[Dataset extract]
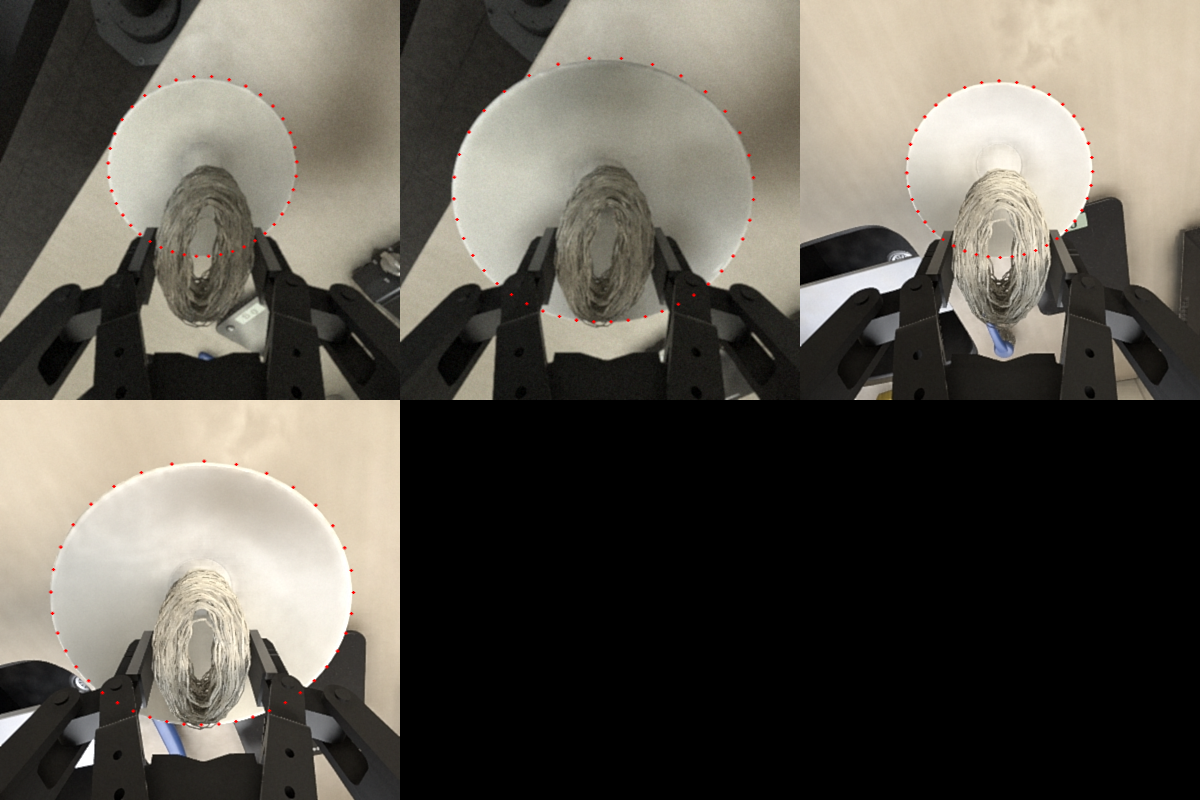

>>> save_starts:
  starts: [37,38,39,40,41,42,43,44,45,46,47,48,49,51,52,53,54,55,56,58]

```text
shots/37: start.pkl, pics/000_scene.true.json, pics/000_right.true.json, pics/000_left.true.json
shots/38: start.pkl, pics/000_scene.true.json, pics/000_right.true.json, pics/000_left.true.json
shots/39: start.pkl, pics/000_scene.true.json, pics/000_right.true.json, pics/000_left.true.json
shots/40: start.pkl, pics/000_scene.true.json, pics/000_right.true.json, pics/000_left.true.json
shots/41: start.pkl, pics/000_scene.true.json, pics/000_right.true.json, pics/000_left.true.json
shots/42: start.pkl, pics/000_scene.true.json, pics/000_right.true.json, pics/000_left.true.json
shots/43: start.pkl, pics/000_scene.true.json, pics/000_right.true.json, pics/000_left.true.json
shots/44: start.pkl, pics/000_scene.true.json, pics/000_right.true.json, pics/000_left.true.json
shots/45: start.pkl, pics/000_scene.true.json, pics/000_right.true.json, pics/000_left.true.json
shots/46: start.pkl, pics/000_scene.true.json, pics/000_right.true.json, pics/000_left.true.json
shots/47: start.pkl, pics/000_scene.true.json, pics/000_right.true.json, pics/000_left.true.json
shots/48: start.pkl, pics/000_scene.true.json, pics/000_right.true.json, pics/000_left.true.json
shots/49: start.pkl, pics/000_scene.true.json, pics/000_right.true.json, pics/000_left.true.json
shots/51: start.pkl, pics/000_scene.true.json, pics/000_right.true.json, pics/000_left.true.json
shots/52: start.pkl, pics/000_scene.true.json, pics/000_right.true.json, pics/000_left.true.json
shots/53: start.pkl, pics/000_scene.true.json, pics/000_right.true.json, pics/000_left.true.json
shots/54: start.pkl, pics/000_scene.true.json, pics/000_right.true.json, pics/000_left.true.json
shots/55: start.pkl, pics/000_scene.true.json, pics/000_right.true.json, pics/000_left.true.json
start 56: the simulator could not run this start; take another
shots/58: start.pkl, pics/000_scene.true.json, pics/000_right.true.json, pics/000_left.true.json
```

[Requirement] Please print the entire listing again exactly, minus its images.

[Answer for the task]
>>> save_starts:
  starts: [37,38,39,40,41,42,43,44,45,46,47,48,49,51,52,53,54,55,56,58]

```text
shots/37: start.pkl, pics/000_scene.true.json, pics/000_right.true.json, pics/000_left.true.json
shots/38: start.pkl, pics/000_scene.true.json, pics/000_right.true.json, pics/000_left.true.json
shots/39: start.pkl, pics/000_scene.true.json, pics/000_right.true.json, pics/000_left.true.json
shots/40: start.pkl, pics/000_scene.true.json, pics/000_right.true.json, pics/000_left.true.json
shots/41: start.pkl, pics/000_scene.true.json, pics/000_right.true.json, pics/000_left.true.json
shots/42: start.pkl, pics/000_scene.true.json, pics/000_right.true.json, pics/000_left.true.json
shots/43: start.pkl, pics/000_scene.true.json, pics/000_right.true.json, pics/000_left.true.json
shots/44: start.pkl, pics/000_scene.true.json, pics/000_right.true.json, pics/000_left.true.json
shots/45: start.pkl, pics/000_scene.true.json, pics/000_right.true.json, pics/000_left.true.json
shots/46: start.pkl, pics/000_scene.true.json, pics/000_right.true.json, pics/000_left.true.json
shots/47: start.pkl, pics/000_scene.true.json, pics/000_right.true.json, pics/000_left.true.json
shots/48: start.pkl, pics/000_scene.true.json, pics/000_right.true.json, pics/000_left.true.json
shots/49: start.pkl, pics/000_scene.true.json, pics/000_right.true.json, pics/000_left.true.json
shots/51: start.pkl, pics/000_scene.true.json, pics/000_right.true.json, pics/000_left.true.json
shots/52: start.pkl, pics/000_scene.true.json, pics/000_right.true.json, pics/000_left.true.json
shots/53: start.pkl, pics/000_scene.true.json, pics/000_right.true.json, pics/000_left.true.json
shots/54: start.pkl, pics/000_scene.true.json, pics/000_right.true.json, pics/000_left.true.json
shots/55: start.pkl, pics/000_scene.true.json, pics/000_right.true.json, pics/000_left.true.json
start 56: the simulator could not run this start; take another
shots/58: start.pkl, pics/000_scene.true.json, pics/000_right.true.json, pics/000_left.true.json
```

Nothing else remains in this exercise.